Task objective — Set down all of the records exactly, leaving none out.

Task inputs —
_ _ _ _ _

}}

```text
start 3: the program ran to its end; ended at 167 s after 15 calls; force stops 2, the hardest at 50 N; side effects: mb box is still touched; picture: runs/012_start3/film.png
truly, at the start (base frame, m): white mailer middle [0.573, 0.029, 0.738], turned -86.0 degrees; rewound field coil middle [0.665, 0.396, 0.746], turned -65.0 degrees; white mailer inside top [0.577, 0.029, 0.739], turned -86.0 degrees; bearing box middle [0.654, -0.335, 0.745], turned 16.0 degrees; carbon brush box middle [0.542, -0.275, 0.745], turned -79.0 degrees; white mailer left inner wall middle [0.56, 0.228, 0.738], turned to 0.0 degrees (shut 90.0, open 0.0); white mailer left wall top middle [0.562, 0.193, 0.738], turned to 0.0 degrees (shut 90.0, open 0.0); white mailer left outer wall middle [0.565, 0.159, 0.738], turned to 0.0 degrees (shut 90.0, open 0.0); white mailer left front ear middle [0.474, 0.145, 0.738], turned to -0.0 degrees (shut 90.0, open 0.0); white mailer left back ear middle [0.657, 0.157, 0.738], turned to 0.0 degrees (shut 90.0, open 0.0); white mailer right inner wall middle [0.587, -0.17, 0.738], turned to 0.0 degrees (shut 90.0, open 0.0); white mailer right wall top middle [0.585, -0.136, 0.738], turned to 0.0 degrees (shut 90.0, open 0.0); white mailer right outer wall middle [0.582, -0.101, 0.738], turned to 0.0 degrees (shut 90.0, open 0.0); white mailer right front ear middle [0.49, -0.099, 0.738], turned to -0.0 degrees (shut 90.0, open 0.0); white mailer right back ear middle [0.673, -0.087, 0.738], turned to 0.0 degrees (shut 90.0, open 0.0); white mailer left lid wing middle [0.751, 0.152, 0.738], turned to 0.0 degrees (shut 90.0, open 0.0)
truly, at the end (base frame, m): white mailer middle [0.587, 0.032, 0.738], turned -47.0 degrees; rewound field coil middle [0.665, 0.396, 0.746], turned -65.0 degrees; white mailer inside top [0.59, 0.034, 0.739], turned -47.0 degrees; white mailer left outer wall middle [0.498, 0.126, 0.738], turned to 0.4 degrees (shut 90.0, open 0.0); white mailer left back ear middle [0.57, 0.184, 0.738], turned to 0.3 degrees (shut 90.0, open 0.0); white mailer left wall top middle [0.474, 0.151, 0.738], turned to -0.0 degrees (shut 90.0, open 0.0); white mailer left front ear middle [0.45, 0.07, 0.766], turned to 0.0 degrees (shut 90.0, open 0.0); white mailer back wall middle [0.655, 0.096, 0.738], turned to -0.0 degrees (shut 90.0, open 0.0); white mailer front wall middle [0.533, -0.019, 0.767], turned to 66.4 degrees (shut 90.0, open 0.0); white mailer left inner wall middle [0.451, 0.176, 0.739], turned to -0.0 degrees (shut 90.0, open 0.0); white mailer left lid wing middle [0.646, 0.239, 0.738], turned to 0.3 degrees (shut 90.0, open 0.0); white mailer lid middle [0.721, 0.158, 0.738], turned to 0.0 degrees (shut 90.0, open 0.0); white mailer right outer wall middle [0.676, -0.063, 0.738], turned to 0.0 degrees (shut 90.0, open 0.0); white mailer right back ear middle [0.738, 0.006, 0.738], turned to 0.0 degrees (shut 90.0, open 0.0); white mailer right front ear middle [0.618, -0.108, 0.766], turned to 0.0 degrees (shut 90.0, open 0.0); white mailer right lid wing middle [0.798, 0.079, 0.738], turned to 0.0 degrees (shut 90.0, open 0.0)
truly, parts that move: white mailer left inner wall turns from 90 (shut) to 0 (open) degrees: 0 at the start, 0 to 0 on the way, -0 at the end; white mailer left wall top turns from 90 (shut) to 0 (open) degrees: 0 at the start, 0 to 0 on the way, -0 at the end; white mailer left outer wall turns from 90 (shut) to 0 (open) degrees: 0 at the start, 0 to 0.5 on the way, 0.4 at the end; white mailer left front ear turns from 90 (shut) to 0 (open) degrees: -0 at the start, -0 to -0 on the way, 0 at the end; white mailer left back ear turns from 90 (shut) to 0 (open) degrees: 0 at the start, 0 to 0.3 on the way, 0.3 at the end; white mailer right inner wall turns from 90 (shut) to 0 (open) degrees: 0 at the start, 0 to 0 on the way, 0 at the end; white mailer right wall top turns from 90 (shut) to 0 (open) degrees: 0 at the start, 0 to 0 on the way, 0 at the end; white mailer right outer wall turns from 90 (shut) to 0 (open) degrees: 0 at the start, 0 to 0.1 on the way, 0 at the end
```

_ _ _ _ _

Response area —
}}

```text
start 3: the program ran to its end; ended at 167 s after 15 calls; force stops 2, the hardest at 50 N; side effects: mb box is still touched; picture: runs/012_start3/film.png
truly, at the start (base frame, m): white mailer middle [0.573, 0.029, 0.738], turned -86.0 degrees; rewound field coil middle [0.665, 0.396, 0.746], turned -65.0 degrees; white mailer inside top [0.577, 0.029, 0.739], turned -86.0 degrees; bearing box middle [0.654, -0.335, 0.745], turned 16.0 degrees; carbon brush box middle [0.542, -0.275, 0.745], turned -79.0 degrees; white mailer left inner wall middle [0.56, 0.228, 0.738], turned to 0.0 degrees (shut 90.0, open 0.0); white mailer left wall top middle [0.562, 0.193, 0.738], turned to 0.0 degrees (shut 90.0, open 0.0); white mailer left outer wall middle [0.565, 0.159, 0.738], turned to 0.0 degrees (shut 90.0, open 0.0); white mailer left front ear middle [0.474, 0.145, 0.738], turned to -0.0 degrees (shut 90.0, open 0.0); white mailer left back ear middle [0.657, 0.157, 0.738], turned to 0.0 degrees (shut 90.0, open 0.0); white mailer right inner wall middle [0.587, -0.17, 0.738], turned to 0.0 degrees (shut 90.0, open 0.0); white mailer right wall top middle [0.585, -0.136, 0.738], turned to 0.0 degrees (shut 90.0, open 0.0); white mailer right outer wall middle [0.582, -0.101, 0.738], turned to 0.0 degrees (shut 90.0, open 0.0); white mailer right front ear middle [0.49, -0.099, 0.738], turned to -0.0 degrees (shut 90.0, open 0.0); white mailer right back ear middle [0.673, -0.087, 0.738], turned to 0.0 degrees (shut 90.0, open 0.0); white mailer left lid wing middle [0.751, 0.152, 0.738], turned to 0.0 degrees (shut 90.0, open 0.0)
truly, at the end (base frame, m): white mailer middle [0.587, 0.032, 0.738], turned -47.0 degrees; rewound field coil middle [0.665, 0.396, 0.746], turned -65.0 degrees; white mailer inside top [0.59, 0.034, 0.739], turned -47.0 degrees; white mailer left outer wall middle [0.498, 0.126, 0.738], turned to 0.4 degrees (shut 90.0, open 0.0); white mailer left back ear middle [0.57, 0.184, 0.738], turned to 0.3 degrees (shut 90.0, open 0.0); white mailer left wall top middle [0.474, 0.151, 0.738], turned to -0.0 degrees (shut 90.0, open 0.0); white mailer left front ear middle [0.45, 0.07, 0.766], turned to 0.0 degrees (shut 90.0, open 0.0); white mailer back wall middle [0.655, 0.096, 0.738], turned to -0.0 degrees (shut 90.0, open 0.0); white mailer front wall middle [0.533, -0.019, 0.767], turned to 66.4 degrees (shut 90.0, open 0.0); white mailer left inner wall middle [0.451, 0.176, 0.739], turned to -0.0 degrees (shut 90.0, open 0.0); white mailer left lid wing middle [0.646, 0.239, 0.738], turned to 0.3 degrees (shut 90.0, open 0.0); white mailer lid middle [0.721, 0.158, 0.738], turned to 0.0 degrees (shut 90.0, open 0.0); white mailer right outer wall middle [0.676, -0.063, 0.738], turned to 0.0 degrees (shut 90.0, open 0.0); white mailer right back ear middle [0.738, 0.006, 0.738], turned to 0.0 degrees (shut 90.0, open 0.0); white mailer right front ear middle [0.618, -0.108, 0.766], turned to 0.0 degrees (shut 90.0, open 0.0); white mailer right lid wing middle [0.798, 0.079, 0.738], turned to 0.0 degrees (shut 90.0, open 0.0)
truly, parts that move: white mailer left inner wall turns from 90 (shut) to 0 (open) degrees: 0 at the start, 0 to 0 on the way, -0 at the end; white mailer left wall top turns from 90 (shut) to 0 (open) degrees: 0 at the start, 0 to 0 on the way, -0 at the end; white mailer left outer wall turns from 90 (shut) to 0 (open) degrees: 0 at the start, 0 to 0.5 on the way, 0.4 at the end; white mailer left front ear turns from 90 (shut) to 0 (open) degrees: -0 at the start, -0 to -0 on the way, 0 at the end; white mailer left back ear turns from 90 (shut) to 0 (open) degrees: 0 at the start, 0 to 0.3 on the way, 0.3 at the end; white mailer right inner wall turns from 90 (shut) to 0 (open) degrees: 0 at the start, 0 to 0 on the way, 0 at the end; white mailer right wall top turns from 90 (shut) to 0 (open) degrees: 0 at the start, 0 to 0 on the way, 0 at the end; white mailer right outer wall turns from 90 (shut) to 0 (open) degrees: 0 at the start, 0 to 0.1 on the way, 0 at the end
```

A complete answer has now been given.